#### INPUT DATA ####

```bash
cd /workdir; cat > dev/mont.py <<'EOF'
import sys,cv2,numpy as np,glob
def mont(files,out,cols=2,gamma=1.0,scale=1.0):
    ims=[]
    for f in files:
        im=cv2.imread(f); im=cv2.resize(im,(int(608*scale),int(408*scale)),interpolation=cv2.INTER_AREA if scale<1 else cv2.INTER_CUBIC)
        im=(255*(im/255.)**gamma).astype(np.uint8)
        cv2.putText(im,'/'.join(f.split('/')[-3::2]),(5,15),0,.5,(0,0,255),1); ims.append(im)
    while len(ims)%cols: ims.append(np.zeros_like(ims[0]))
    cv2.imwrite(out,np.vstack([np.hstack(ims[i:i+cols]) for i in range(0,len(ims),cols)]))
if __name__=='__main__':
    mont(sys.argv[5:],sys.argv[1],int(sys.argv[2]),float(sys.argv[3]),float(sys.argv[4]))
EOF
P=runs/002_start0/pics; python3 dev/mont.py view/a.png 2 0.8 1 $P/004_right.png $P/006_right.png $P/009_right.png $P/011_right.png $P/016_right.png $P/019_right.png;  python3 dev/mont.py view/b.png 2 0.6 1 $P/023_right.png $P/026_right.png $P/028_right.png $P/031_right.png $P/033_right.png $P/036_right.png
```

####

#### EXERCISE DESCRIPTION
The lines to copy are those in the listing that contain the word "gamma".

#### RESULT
def mont(files,out,cols=2,gamma=1.0,scale=1.0):
        im=(255*(im/255.)**gamma).astype(np.uint8)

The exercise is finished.